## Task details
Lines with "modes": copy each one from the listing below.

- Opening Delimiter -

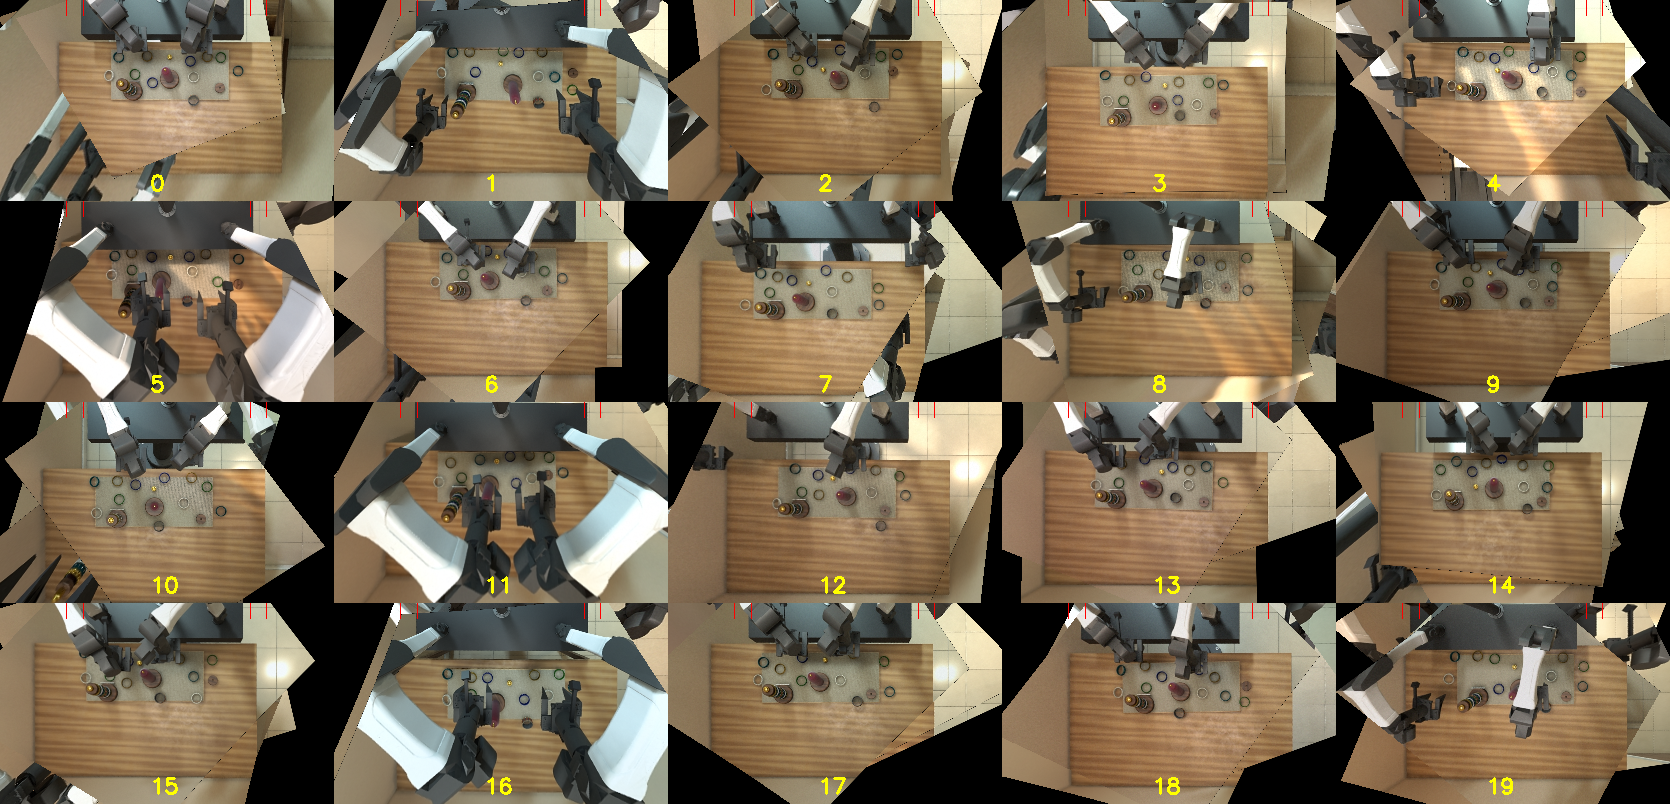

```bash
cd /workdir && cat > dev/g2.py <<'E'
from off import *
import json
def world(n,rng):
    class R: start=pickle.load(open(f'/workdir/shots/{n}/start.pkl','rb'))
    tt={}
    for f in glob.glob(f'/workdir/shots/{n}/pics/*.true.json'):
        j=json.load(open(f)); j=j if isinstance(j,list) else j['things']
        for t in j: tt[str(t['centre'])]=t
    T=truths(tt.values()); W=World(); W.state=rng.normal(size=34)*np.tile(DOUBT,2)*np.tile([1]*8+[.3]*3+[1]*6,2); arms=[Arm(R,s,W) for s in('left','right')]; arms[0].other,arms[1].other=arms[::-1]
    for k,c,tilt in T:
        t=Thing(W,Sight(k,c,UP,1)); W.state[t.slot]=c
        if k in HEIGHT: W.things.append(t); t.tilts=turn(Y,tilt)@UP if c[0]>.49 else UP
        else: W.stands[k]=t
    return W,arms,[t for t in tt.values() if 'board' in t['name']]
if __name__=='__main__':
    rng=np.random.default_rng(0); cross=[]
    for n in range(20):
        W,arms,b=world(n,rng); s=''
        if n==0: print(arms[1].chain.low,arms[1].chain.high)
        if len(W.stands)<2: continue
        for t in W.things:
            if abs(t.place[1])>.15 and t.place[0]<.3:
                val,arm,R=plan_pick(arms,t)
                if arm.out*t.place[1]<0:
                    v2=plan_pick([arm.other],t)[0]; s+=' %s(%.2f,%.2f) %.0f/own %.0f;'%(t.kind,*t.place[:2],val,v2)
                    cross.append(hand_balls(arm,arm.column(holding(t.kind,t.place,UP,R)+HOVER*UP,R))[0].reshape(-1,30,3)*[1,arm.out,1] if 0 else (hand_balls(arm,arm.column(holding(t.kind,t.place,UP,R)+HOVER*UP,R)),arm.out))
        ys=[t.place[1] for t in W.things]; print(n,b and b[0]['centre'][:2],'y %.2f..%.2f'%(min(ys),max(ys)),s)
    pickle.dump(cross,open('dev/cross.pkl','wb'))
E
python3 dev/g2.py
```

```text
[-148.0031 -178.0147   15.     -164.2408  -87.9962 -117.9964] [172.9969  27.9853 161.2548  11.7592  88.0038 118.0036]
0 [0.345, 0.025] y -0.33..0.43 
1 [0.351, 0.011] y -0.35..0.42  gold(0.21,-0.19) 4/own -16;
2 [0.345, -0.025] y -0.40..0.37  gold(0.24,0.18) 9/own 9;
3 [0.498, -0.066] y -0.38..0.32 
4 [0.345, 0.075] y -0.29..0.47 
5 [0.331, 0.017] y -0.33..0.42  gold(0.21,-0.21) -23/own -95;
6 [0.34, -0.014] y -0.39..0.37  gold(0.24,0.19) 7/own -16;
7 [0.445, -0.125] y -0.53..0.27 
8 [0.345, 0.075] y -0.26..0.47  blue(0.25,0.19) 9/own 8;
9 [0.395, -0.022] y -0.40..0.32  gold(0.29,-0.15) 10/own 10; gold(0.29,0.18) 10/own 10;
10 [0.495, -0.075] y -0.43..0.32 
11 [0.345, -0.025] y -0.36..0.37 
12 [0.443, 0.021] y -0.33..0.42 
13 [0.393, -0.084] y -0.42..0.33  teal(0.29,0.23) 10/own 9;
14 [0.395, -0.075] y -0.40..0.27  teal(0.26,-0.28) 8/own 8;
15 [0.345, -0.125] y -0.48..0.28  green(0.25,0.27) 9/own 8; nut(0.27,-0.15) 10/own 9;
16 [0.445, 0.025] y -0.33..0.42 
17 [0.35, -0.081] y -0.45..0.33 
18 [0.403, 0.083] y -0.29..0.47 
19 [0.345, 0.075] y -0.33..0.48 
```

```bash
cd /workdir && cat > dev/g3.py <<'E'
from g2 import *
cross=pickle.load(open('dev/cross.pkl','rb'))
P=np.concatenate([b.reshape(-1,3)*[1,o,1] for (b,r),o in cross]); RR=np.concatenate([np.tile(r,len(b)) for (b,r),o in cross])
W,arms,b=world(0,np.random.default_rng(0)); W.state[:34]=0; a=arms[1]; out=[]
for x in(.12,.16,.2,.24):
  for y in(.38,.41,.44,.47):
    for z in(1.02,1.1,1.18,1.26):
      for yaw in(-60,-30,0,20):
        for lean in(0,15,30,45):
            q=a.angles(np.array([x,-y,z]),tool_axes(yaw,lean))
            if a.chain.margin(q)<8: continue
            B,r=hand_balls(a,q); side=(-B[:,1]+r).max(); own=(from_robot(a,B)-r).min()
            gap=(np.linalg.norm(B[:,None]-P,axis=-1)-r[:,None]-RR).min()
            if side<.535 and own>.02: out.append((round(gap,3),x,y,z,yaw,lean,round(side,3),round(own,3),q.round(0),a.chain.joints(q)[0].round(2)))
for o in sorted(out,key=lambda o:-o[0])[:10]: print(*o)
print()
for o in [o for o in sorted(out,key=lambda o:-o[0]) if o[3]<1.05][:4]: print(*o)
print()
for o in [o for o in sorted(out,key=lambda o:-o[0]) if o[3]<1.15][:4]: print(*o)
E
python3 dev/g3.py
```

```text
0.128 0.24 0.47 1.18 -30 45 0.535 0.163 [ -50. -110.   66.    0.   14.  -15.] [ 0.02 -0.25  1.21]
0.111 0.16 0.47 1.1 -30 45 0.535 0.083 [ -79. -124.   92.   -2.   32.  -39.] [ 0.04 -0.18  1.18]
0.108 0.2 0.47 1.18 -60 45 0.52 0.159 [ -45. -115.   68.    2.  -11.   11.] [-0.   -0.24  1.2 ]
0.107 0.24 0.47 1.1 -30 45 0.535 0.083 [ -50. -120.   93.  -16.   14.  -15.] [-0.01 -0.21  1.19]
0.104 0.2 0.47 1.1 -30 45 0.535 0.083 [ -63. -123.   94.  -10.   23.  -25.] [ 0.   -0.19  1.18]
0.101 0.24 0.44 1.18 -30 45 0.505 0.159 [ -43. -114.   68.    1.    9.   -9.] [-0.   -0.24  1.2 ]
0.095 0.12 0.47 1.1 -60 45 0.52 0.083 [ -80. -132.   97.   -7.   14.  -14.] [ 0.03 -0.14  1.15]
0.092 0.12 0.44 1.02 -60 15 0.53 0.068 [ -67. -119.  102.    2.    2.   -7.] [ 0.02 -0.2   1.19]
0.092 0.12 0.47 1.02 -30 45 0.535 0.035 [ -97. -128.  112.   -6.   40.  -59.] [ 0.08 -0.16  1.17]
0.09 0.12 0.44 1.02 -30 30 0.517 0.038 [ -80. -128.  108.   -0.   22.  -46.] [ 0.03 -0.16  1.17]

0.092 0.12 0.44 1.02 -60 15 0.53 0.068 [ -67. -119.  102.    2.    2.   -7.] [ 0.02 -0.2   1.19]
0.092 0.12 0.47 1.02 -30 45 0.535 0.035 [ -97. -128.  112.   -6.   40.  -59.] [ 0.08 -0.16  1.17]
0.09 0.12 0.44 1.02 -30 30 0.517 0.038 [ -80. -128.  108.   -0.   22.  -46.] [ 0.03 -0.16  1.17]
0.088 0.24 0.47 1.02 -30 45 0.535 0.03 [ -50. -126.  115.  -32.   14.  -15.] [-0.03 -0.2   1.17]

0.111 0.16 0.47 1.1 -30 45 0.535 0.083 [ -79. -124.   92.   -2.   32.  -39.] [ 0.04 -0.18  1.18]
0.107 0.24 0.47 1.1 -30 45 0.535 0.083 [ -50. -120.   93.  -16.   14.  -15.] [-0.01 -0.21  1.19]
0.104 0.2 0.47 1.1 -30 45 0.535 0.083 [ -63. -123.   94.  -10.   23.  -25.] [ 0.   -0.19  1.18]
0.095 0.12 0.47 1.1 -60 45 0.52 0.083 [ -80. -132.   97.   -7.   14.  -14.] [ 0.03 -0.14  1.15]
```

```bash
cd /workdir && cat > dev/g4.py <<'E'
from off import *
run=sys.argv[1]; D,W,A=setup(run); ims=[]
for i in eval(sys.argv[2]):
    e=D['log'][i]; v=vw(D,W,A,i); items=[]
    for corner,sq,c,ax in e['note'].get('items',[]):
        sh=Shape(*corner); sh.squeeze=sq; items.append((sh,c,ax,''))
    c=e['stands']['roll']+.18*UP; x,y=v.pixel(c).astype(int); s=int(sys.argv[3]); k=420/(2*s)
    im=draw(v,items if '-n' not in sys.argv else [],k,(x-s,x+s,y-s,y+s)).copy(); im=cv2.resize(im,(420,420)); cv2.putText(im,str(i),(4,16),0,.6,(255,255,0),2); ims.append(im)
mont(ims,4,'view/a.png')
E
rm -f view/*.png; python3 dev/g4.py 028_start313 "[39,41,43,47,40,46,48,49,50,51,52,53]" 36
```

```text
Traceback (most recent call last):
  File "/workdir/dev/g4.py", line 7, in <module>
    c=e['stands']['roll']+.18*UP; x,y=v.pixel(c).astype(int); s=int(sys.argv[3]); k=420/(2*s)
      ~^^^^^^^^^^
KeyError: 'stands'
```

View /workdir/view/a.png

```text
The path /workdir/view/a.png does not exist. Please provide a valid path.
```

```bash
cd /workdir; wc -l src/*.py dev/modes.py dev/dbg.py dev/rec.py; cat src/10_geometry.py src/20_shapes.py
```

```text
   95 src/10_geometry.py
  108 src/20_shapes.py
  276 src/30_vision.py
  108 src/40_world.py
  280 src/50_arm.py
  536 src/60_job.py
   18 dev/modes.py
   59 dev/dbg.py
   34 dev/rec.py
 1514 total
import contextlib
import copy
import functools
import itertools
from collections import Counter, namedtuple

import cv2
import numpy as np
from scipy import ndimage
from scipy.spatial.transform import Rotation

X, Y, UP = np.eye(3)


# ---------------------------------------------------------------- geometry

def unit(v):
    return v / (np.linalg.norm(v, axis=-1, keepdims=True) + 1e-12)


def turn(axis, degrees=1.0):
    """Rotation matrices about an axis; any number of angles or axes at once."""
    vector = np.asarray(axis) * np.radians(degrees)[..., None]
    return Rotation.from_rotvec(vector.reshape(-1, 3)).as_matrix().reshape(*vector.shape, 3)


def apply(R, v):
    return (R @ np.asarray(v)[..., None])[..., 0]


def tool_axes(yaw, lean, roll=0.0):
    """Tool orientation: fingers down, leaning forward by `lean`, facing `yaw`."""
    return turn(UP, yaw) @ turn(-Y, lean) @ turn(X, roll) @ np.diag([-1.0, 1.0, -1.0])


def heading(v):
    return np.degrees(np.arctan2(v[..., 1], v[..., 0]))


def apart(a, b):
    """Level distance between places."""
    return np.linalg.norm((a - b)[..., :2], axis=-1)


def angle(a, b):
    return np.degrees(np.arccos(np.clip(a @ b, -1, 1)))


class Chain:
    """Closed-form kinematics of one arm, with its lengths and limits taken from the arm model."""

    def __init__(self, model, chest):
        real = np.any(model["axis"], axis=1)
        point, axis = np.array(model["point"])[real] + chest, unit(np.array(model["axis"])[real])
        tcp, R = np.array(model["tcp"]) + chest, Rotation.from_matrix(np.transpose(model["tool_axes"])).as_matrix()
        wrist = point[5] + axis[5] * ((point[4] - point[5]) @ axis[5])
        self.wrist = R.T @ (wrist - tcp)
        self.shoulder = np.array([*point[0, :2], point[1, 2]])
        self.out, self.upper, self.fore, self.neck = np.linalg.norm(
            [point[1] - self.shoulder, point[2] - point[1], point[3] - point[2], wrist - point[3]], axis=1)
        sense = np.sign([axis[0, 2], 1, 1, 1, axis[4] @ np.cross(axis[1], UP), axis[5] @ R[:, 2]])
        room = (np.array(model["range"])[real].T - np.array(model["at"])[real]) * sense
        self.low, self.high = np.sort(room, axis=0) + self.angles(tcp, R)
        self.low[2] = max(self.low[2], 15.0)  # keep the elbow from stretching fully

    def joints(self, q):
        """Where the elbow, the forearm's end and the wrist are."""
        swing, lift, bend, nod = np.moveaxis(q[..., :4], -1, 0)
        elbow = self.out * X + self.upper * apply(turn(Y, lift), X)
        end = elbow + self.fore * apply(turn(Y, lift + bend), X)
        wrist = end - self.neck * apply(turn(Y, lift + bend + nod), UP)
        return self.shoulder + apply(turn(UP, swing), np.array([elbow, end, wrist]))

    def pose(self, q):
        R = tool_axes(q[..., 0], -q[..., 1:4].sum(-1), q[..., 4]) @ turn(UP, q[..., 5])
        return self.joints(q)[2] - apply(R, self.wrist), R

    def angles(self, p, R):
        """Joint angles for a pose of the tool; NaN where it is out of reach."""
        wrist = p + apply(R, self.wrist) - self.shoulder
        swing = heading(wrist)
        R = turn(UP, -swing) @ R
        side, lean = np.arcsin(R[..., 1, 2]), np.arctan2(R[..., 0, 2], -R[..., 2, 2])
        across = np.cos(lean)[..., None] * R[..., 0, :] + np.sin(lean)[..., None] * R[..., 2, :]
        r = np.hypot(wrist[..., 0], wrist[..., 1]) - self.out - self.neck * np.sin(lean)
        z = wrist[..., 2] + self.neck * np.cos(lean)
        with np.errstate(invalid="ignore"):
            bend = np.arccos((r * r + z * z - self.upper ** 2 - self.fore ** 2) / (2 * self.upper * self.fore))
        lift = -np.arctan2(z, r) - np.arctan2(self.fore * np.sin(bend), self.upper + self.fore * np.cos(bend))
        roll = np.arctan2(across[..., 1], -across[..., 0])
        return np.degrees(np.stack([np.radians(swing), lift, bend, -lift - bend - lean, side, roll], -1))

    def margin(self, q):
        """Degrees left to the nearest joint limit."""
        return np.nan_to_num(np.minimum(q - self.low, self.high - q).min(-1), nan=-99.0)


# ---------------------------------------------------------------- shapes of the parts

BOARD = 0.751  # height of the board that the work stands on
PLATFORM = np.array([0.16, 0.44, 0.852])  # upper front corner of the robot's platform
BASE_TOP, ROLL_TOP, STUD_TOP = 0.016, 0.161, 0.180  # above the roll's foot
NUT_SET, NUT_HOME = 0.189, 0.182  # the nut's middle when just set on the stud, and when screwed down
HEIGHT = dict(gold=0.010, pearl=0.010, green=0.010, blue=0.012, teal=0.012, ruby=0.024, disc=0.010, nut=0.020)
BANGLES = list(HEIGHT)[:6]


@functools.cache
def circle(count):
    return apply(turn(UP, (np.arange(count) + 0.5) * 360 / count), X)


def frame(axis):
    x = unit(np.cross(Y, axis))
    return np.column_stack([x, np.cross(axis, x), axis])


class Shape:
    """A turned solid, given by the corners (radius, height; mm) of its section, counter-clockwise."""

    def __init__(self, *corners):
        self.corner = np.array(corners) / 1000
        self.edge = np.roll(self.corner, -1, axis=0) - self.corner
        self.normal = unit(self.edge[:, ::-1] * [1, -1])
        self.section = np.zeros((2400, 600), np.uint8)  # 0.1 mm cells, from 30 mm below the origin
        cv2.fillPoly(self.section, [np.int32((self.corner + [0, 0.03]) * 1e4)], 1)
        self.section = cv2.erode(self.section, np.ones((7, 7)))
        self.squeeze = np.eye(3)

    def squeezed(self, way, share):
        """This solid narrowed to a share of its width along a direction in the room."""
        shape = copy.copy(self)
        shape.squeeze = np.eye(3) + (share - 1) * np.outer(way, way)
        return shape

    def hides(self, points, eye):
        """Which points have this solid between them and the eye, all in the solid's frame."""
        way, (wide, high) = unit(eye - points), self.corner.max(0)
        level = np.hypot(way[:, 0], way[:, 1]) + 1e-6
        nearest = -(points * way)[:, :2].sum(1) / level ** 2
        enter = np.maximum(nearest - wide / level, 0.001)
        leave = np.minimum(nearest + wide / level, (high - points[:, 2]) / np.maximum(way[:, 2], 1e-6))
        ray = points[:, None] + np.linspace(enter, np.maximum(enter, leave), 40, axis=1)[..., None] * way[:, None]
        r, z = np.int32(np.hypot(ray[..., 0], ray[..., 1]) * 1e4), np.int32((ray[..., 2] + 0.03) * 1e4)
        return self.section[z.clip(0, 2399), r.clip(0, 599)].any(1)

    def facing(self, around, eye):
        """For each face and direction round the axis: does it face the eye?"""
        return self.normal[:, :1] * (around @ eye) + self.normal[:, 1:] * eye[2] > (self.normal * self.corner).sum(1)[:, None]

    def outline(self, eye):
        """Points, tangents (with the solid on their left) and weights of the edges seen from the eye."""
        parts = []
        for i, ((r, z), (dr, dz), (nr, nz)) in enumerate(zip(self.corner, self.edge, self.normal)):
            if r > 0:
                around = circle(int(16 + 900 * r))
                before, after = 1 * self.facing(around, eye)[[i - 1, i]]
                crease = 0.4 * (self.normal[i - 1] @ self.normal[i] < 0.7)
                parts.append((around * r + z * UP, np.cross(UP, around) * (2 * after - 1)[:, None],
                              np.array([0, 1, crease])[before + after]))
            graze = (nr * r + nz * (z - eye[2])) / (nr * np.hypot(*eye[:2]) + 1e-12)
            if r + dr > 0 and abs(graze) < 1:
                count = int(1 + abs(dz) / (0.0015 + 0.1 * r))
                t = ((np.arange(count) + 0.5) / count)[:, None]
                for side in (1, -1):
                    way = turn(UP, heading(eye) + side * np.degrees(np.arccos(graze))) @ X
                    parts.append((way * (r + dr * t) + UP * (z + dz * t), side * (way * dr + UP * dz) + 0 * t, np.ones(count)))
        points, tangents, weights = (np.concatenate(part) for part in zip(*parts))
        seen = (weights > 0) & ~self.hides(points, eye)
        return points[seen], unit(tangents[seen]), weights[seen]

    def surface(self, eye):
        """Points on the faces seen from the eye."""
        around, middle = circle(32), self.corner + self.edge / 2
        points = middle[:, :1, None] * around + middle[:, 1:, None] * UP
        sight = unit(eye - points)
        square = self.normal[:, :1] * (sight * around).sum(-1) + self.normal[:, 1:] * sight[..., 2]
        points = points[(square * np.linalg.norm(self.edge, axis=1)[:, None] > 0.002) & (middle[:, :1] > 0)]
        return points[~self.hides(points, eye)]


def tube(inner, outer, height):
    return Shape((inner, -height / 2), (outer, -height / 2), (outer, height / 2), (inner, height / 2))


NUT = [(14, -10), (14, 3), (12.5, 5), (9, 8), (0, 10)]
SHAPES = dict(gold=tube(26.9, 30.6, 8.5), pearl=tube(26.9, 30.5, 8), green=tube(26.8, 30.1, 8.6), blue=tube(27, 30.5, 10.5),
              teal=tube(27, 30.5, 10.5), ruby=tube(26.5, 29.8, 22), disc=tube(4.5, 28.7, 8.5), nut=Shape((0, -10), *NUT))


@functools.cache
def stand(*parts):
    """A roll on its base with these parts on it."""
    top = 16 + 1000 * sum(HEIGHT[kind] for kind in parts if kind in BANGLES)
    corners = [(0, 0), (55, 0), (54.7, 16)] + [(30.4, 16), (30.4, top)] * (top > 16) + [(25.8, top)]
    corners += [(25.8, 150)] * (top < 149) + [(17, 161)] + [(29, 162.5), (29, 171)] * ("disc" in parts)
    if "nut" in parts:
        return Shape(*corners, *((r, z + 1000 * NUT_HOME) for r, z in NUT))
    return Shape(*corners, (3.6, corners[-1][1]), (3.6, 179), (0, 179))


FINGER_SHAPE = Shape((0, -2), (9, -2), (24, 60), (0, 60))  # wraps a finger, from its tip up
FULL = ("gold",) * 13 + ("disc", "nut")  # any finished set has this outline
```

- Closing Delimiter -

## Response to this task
cd /workdir; wc -l src/*.py dev/modes.py dev/dbg.py dev/rec.py; cat src/10_geometry.py src/20_shapes.py
   18 dev/modes.py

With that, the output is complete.